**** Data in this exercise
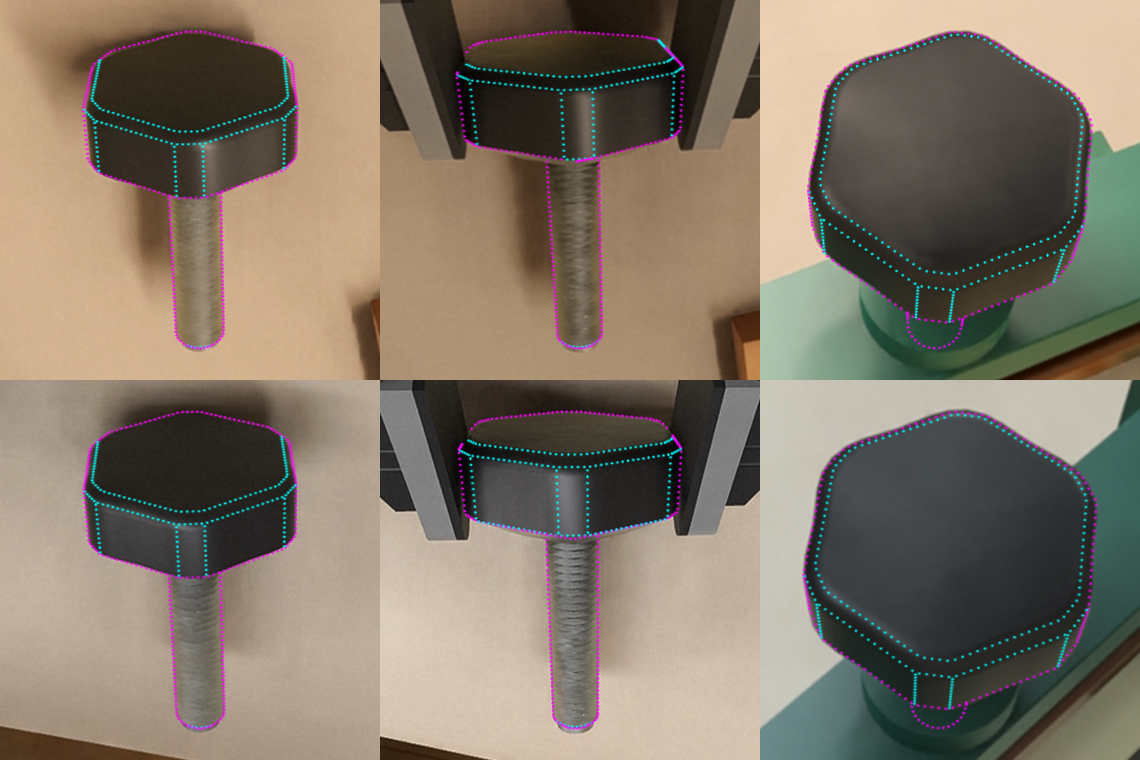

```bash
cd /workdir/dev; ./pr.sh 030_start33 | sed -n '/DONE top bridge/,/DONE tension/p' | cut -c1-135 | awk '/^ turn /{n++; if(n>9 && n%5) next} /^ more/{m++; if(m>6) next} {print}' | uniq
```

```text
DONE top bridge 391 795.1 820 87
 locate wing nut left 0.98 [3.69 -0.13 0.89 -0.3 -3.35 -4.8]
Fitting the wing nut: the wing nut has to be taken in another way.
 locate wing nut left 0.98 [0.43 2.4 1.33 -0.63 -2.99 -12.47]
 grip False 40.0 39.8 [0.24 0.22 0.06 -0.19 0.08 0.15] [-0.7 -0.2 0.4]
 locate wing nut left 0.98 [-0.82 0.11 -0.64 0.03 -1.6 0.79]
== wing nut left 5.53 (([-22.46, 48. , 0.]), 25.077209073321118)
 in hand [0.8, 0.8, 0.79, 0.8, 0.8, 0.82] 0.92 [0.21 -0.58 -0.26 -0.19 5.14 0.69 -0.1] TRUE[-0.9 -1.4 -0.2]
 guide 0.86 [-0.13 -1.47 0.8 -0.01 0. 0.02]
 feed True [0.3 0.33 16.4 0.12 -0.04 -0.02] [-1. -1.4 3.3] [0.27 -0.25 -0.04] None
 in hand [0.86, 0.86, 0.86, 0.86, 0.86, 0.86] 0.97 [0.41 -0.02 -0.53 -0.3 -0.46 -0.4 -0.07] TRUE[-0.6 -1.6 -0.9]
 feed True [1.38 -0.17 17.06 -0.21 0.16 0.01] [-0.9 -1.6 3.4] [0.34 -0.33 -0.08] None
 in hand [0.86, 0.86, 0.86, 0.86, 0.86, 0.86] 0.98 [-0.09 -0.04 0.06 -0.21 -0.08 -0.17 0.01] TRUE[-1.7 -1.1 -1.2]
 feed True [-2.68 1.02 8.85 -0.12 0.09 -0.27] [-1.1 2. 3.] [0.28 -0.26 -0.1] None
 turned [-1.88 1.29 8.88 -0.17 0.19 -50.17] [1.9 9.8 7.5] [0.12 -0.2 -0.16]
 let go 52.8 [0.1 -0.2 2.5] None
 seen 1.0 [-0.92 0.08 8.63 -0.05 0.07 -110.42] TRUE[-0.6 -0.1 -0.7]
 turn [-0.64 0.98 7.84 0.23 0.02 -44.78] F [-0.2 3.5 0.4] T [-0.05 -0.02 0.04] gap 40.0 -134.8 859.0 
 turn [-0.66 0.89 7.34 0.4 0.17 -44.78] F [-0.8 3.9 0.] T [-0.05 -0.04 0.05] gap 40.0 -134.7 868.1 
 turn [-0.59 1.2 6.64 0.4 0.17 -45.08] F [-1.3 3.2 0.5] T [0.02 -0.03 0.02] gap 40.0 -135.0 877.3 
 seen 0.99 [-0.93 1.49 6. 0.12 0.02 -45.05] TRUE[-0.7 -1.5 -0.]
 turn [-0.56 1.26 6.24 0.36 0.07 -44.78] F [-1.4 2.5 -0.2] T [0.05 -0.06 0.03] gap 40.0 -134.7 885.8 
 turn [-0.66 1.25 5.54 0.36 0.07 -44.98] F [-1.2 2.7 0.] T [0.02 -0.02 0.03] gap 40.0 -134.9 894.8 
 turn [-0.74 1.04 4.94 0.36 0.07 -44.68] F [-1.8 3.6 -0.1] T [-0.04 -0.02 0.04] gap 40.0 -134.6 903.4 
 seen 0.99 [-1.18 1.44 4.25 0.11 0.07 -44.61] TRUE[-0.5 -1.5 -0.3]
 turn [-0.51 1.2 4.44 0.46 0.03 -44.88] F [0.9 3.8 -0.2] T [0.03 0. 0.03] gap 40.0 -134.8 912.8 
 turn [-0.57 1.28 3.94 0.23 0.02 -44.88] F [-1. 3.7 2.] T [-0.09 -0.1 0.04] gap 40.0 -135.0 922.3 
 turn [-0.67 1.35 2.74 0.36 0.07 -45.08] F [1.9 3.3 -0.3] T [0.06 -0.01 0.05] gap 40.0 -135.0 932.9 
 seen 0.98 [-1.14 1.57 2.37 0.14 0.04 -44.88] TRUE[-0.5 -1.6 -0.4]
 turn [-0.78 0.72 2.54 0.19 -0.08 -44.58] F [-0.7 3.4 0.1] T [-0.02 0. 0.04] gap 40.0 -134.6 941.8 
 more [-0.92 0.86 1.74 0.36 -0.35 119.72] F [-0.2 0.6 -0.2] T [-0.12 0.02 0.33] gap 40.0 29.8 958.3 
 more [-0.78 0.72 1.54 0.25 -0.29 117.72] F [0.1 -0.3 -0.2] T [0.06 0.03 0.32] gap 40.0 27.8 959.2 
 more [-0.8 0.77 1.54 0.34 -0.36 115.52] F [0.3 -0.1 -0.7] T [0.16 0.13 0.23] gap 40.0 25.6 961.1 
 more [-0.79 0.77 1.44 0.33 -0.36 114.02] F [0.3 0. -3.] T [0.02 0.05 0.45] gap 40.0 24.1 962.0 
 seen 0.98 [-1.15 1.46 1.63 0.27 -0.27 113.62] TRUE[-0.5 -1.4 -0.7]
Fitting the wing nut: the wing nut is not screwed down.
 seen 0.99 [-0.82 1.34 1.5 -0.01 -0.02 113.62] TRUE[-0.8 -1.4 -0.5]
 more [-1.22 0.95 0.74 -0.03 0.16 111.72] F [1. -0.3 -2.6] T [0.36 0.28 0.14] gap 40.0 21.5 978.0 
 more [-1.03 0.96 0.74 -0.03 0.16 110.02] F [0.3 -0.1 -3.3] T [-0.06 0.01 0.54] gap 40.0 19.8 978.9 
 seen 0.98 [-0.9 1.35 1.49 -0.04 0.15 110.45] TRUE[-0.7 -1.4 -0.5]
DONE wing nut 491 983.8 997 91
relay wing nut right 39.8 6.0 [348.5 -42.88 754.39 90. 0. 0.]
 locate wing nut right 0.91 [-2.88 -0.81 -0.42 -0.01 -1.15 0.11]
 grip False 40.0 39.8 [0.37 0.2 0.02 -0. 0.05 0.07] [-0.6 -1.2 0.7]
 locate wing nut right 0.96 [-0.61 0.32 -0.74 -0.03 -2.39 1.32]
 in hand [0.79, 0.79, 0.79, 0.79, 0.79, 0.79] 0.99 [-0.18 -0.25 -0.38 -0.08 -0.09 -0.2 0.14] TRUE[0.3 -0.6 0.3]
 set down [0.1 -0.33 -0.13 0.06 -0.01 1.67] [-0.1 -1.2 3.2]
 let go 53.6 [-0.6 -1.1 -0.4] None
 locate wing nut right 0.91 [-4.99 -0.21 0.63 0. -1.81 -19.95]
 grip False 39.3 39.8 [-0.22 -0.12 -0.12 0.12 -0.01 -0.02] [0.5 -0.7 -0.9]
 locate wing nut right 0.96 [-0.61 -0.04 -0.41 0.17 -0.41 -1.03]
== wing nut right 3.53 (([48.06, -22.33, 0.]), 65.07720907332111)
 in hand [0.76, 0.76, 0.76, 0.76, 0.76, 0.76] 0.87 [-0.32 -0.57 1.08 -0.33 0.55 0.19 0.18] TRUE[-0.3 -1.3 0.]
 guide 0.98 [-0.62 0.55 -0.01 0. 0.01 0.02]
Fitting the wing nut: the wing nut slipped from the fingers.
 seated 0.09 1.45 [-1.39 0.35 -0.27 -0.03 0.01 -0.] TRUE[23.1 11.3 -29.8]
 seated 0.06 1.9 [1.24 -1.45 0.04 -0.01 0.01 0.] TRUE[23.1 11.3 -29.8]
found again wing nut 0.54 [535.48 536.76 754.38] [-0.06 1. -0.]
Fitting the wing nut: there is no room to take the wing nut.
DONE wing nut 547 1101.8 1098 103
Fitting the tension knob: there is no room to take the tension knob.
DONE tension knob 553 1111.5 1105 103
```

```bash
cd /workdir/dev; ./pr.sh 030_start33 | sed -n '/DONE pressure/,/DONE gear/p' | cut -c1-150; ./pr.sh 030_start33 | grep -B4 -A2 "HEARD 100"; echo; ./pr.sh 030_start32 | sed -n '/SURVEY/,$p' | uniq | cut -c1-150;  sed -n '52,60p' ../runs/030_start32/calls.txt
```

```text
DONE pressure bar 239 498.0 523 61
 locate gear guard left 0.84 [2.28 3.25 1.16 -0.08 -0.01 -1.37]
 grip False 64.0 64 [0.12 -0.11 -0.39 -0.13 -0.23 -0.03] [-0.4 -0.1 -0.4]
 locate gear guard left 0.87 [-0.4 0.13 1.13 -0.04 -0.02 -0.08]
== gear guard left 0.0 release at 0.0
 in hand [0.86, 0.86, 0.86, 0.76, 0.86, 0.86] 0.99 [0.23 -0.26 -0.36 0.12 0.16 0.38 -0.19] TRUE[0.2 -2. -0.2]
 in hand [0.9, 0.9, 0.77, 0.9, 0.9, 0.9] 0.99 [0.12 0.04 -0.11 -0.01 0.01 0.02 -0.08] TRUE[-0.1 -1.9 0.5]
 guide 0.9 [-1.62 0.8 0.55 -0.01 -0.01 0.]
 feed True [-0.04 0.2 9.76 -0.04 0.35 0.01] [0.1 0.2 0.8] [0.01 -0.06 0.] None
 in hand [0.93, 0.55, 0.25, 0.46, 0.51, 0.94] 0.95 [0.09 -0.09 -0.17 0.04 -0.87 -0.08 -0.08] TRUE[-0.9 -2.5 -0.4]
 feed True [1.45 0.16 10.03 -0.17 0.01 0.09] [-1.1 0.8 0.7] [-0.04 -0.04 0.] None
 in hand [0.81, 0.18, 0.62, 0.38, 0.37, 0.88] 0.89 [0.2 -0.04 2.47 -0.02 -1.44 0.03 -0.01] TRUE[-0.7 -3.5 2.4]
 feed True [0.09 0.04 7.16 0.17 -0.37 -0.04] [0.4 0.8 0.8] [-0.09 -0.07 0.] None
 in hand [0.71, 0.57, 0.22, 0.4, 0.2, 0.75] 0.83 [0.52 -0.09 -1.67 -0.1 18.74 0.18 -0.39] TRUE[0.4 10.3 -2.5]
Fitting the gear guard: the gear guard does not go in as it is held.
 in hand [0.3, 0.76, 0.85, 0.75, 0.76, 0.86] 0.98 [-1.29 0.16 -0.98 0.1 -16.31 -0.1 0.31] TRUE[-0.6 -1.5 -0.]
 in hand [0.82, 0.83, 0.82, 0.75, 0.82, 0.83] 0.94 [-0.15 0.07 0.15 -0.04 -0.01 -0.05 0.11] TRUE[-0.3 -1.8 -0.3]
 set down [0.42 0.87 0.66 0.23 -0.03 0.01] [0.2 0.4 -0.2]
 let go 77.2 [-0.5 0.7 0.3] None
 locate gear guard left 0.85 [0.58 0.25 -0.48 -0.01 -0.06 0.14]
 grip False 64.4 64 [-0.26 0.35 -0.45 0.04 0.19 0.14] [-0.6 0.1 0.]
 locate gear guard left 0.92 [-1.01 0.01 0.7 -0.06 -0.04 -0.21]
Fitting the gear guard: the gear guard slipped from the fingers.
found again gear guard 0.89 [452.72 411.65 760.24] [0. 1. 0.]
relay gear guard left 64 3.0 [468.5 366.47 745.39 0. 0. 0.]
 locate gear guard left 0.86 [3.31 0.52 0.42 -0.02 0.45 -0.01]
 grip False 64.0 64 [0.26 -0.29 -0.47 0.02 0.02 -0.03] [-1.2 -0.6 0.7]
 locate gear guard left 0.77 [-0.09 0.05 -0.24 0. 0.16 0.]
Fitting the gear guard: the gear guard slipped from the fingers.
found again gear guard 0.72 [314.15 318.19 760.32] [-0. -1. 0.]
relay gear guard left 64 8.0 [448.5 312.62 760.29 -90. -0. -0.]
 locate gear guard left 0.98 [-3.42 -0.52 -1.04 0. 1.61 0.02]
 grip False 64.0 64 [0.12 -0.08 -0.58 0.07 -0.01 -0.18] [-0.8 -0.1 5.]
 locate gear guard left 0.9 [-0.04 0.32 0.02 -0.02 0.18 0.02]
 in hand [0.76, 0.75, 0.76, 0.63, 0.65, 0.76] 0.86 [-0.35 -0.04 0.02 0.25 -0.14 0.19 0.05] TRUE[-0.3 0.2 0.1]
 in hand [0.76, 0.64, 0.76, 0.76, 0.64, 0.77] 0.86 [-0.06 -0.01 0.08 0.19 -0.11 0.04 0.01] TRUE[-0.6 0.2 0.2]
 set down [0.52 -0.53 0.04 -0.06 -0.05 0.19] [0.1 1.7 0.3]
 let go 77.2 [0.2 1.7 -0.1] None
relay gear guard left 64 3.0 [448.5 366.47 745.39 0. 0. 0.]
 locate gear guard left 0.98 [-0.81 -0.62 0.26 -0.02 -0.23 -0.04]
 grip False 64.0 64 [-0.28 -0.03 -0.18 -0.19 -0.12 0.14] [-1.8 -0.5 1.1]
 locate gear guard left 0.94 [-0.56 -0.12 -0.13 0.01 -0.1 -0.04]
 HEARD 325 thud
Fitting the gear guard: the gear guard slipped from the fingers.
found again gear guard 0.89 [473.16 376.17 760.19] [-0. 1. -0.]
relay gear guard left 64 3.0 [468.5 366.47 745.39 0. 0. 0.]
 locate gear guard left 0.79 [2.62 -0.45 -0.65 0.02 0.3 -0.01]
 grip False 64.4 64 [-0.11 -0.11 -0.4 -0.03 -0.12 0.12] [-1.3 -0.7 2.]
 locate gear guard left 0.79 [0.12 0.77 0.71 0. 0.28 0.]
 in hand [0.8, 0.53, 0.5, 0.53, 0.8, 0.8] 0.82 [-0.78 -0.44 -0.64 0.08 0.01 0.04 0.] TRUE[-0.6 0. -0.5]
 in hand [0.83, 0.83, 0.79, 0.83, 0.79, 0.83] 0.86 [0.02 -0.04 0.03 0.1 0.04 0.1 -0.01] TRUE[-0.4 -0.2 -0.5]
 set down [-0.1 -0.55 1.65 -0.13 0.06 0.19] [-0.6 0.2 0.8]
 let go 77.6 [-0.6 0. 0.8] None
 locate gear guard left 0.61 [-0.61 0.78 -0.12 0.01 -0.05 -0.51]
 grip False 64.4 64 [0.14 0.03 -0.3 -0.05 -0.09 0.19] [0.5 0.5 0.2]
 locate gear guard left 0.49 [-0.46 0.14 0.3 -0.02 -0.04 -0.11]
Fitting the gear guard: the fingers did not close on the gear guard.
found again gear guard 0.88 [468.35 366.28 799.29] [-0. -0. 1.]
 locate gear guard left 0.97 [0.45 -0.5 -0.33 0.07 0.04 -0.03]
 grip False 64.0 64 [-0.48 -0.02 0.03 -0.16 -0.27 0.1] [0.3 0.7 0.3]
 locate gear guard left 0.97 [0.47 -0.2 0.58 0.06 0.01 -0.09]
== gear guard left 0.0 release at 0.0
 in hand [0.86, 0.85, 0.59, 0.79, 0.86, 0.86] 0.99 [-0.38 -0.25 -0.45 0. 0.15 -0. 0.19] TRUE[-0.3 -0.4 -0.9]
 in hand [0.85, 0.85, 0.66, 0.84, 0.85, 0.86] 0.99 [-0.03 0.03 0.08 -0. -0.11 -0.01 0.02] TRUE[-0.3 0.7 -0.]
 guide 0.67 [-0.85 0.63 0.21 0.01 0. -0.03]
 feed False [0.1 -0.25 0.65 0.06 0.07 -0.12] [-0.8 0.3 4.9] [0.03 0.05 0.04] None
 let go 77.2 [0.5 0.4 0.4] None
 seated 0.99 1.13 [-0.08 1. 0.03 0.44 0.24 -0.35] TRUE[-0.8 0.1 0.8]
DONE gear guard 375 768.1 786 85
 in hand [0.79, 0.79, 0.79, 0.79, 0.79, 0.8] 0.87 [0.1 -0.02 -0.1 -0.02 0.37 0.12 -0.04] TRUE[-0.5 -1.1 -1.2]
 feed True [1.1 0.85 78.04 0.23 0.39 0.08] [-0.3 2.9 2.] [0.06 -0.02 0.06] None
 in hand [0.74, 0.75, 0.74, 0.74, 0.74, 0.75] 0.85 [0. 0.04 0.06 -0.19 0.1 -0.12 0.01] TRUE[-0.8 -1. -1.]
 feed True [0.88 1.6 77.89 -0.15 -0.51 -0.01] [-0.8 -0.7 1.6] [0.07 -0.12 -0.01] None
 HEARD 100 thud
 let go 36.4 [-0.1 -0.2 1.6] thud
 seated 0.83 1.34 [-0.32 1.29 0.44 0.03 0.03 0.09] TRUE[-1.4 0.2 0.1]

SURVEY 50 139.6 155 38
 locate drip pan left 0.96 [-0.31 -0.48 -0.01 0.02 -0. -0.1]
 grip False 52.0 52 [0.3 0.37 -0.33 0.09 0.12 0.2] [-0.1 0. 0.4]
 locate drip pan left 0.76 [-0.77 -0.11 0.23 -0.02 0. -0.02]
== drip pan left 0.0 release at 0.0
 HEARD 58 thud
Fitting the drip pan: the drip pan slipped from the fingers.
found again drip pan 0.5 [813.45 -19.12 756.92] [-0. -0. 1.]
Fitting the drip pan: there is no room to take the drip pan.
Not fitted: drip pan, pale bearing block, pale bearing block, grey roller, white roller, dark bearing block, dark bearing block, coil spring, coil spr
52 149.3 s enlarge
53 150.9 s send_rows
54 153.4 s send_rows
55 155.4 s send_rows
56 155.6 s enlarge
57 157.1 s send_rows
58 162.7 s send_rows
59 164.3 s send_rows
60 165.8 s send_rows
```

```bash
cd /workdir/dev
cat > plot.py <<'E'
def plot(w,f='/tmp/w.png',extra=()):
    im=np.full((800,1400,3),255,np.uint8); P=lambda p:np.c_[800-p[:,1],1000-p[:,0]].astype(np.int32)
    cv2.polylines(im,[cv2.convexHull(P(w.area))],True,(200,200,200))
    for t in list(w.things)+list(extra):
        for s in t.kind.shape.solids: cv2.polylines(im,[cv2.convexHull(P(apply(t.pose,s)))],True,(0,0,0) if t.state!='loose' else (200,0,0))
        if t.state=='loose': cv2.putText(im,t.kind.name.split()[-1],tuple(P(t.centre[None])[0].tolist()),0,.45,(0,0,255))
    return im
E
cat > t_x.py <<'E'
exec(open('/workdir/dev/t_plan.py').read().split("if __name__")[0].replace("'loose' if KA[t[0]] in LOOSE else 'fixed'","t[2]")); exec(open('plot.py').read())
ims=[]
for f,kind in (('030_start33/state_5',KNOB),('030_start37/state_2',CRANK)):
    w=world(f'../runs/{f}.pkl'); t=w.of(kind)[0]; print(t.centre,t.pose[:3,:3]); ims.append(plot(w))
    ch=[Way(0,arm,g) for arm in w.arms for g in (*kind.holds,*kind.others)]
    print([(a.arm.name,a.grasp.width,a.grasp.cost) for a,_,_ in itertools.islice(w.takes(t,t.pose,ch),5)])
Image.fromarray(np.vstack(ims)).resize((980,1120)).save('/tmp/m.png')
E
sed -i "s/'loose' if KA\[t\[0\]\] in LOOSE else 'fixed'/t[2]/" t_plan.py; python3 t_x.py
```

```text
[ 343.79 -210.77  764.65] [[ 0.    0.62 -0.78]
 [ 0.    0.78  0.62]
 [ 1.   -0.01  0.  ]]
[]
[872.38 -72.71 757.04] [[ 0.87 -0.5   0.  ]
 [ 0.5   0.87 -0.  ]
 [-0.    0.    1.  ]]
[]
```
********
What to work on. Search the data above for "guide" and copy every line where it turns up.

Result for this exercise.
 guide 0.86 [-0.13 -1.47 0.8 -0.01 0. 0.02]
 guide 0.98 [-0.62 0.55 -0.01 0. 0.01 0.02]
 guide 0.9 [-1.62 0.8 0.55 -0.01 -0.01 0.]
 guide 0.67 [-0.85 0.63 0.21 0.01 0. -0.03]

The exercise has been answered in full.